In today's summary:
- There are two hotspots on the front line – Bakhmut and Avdiivka. Convicted war criminal and former “DPR” defense minister Igor Strelkov (Girkin) writes that Russian forces are suffering serious losses;
- 750,000 Russians will become “special military operation veterans,” with nearly 16,000 veterans officially to be considered disabled, according to an estimate by the government-run fund “Defenders of the Fatherland,” headed by Putin's cousin's daughter Anna Tsivileva;
- Andriy Yermak, head of the Ukrainian Presidential Office, reported the return of 130 Ukrainians during an Easter prisoner exchange;
- Mobilized soldiers from the Moscow and Ivanovo regions have recorded a video message complaining that they had been illegally taken from Russia’s Rostov-on-Don to Ukraine’s Luhansk and had their military IDs confiscated. The video was published by the Astra Telegram channel ;
- A trial distribution of electronic conscription notices via Gosuslugi, Russia’s state services portal, and text messages, will begin during the spring draft, announced Military Commissar of Moscow Maxim Loktev;
- The death toll from the shelling of Sloviansk has risen to 15. A total of 34 high-rise buildings, 20 private houses, civilian infrastructure and 12 cars were damaged;
- Slovakia has completed the transfer of 13 MiG-29 fighter jets to Ukraine: four were transferred back in March, and the remaining nine are being delivered now.
The front line
Pro-Kremlin Komsomolskaya Pravda's military correspondent Alexander Kots posted a video from the northern flank of Russian positions near Bakhmut, which, according to him, is covered by paratroopers of the 106th Airborne Division (the war correspondent, like the Russian Armed Forces, calls the town by its Soviet-era name “Artemovsk”). According to Kotz, the Russian troops now have a strong line of defense, as they are located in an advantageous area on a hillside.

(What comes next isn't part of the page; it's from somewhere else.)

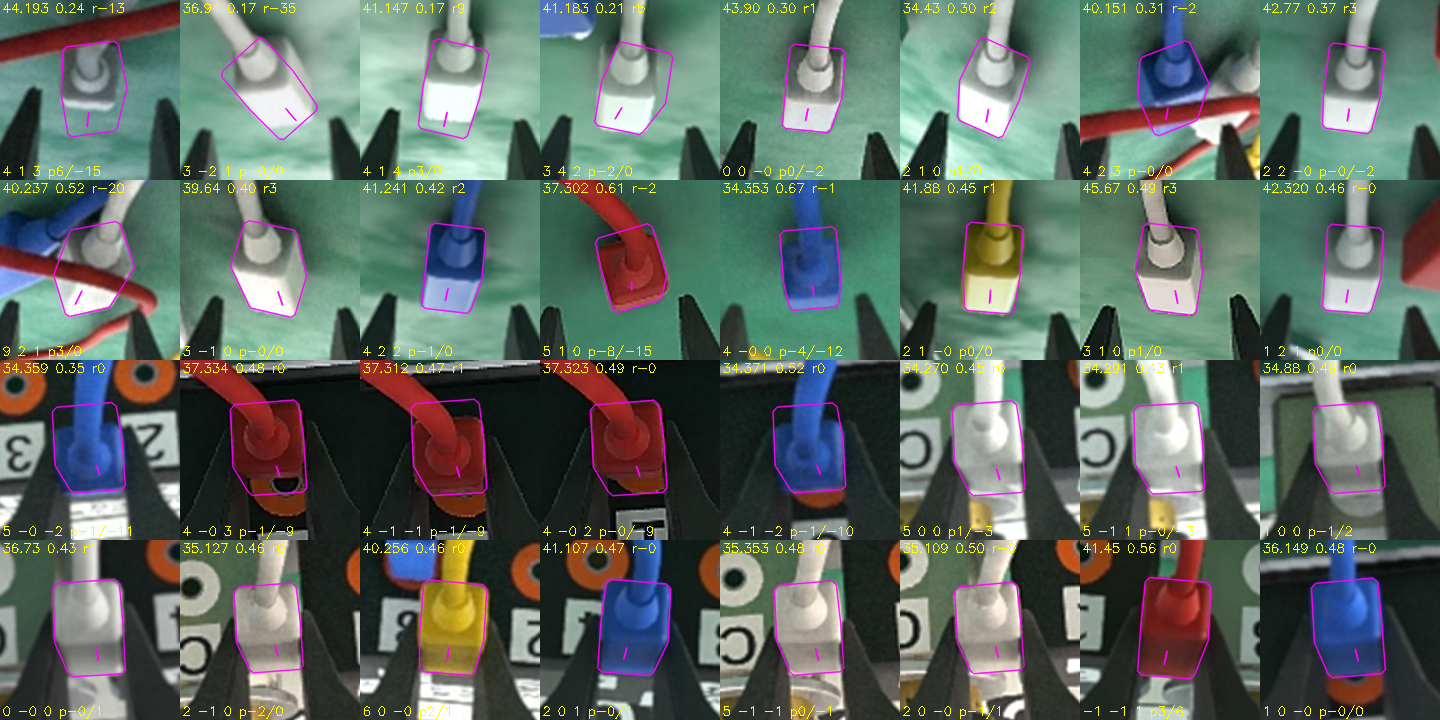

“There's a field between us – they won't go over it. If the infantry moves, we will mow them down. They'll go by vehicles, we'll grill them with these things [pats an ATGM]. We understand that they can hit the flank of the ‘musicians,’ [e.g. Wagner PMC] we'll defend them with all our strength – both the possible and impossible.”
Igor Girkin (Strelkov), the former “defense minister” of the so-called “DPR,” who actively covers the situation on the front line, claims that there are now two main hot spots in Ukraine. According to him, fierce street battles continue in Bakhmut, with the AFU slowly being driven out of the western part of the city, while the Wagner PMC is being “propped up” by army units and mobilized troops. Without the latter, Wagner troops are not able to cope due to serious losses. The second hotspot is Avdiivka, claims Girkin. He writes that attacks in this direction are now being carried out without artillery preparation fire, as the Russian army lacks shells and armored vehicles.
Russian forces are adapting at the strategic, tactical, and operational levels during the war with Ukraine, opined retired Australian Army Major General and CSIS researcher Mick Ryan. According to Ryan, contrary to stereotypes established during the war, Russian troops have demonstrated the ability to learn and adapt in some areas.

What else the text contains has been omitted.